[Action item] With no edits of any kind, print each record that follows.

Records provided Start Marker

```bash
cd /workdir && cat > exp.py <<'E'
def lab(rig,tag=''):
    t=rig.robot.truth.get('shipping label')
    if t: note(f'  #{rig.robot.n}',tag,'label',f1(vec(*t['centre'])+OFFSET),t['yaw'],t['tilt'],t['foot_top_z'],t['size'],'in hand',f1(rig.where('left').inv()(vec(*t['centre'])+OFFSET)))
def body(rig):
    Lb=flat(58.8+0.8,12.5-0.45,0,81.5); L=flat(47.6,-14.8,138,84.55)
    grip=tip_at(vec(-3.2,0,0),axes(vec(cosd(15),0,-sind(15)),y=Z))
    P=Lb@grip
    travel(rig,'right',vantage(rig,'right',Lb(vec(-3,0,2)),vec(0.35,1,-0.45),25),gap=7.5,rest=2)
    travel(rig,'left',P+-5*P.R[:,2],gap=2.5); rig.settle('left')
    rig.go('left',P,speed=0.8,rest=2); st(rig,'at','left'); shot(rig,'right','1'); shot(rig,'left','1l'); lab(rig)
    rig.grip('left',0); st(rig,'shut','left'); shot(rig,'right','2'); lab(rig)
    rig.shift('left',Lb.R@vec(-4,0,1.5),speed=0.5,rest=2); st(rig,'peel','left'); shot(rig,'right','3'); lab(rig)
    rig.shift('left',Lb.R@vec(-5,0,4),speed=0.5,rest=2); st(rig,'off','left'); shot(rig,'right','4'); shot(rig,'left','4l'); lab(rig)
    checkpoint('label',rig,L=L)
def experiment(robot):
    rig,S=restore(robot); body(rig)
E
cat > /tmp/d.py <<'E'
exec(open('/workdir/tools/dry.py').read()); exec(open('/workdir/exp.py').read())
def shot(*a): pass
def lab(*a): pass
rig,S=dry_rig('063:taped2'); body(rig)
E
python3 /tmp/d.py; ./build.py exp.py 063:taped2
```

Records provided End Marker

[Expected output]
```bash
cd /workdir && cat > exp.py <<'E'
def lab(rig,tag=''):
    t=rig.robot.truth.get('shipping label')
    if t: note(f'  #{rig.robot.n}',tag,'label',f1(vec(*t['centre'])+OFFSET),t['yaw'],t['tilt'],t['foot_top_z'],t['size'],'in hand',f1(rig.where('left').inv()(vec(*t['centre'])+OFFSET)))
def body(rig):
    Lb=flat(58.8+0.8,12.5-0.45,0,81.5); L=flat(47.6,-14.8,138,84.55)
    grip=tip_at(vec(-3.2,0,0),axes(vec(cosd(15),0,-sind(15)),y=Z))
    P=Lb@grip
    travel(rig,'right',vantage(rig,'right',Lb(vec(-3,0,2)),vec(0.35,1,-0.45),25),gap=7.5,rest=2)
    travel(rig,'left',P+-5*P.R[:,2],gap=2.5); rig.settle('left')
    rig.go('left',P,speed=0.8,rest=2); st(rig,'at','left'); shot(rig,'right','1'); shot(rig,'left','1l'); lab(rig)
    rig.grip('left',0); st(rig,'shut','left'); shot(rig,'right','2'); lab(rig)
    rig.shift('left',Lb.R@vec(-4,0,1.5),speed=0.5,rest=2); st(rig,'peel','left'); shot(rig,'right','3'); lab(rig)
    rig.shift('left',Lb.R@vec(-5,0,4),speed=0.5,rest=2); st(rig,'off','left'); shot(rig,'right','4'); shot(rig,'left','4l'); lab(rig)
    checkpoint('label',rig,L=L)
def experiment(robot):
    rig,S=restore(robot); body(rig)
E
cat > /tmp/d.py <<'E'
exec(open('/workdir/tools/dry.py').read()); exec(open('/workdir/exp.py').read())
def shot(*a): pass
def lab(*a): pass
rig,S=dry_rig('063:taped2'); body(rig)
E
python3 /tmp/d.py; ./build.py exp.py 063:taped2
```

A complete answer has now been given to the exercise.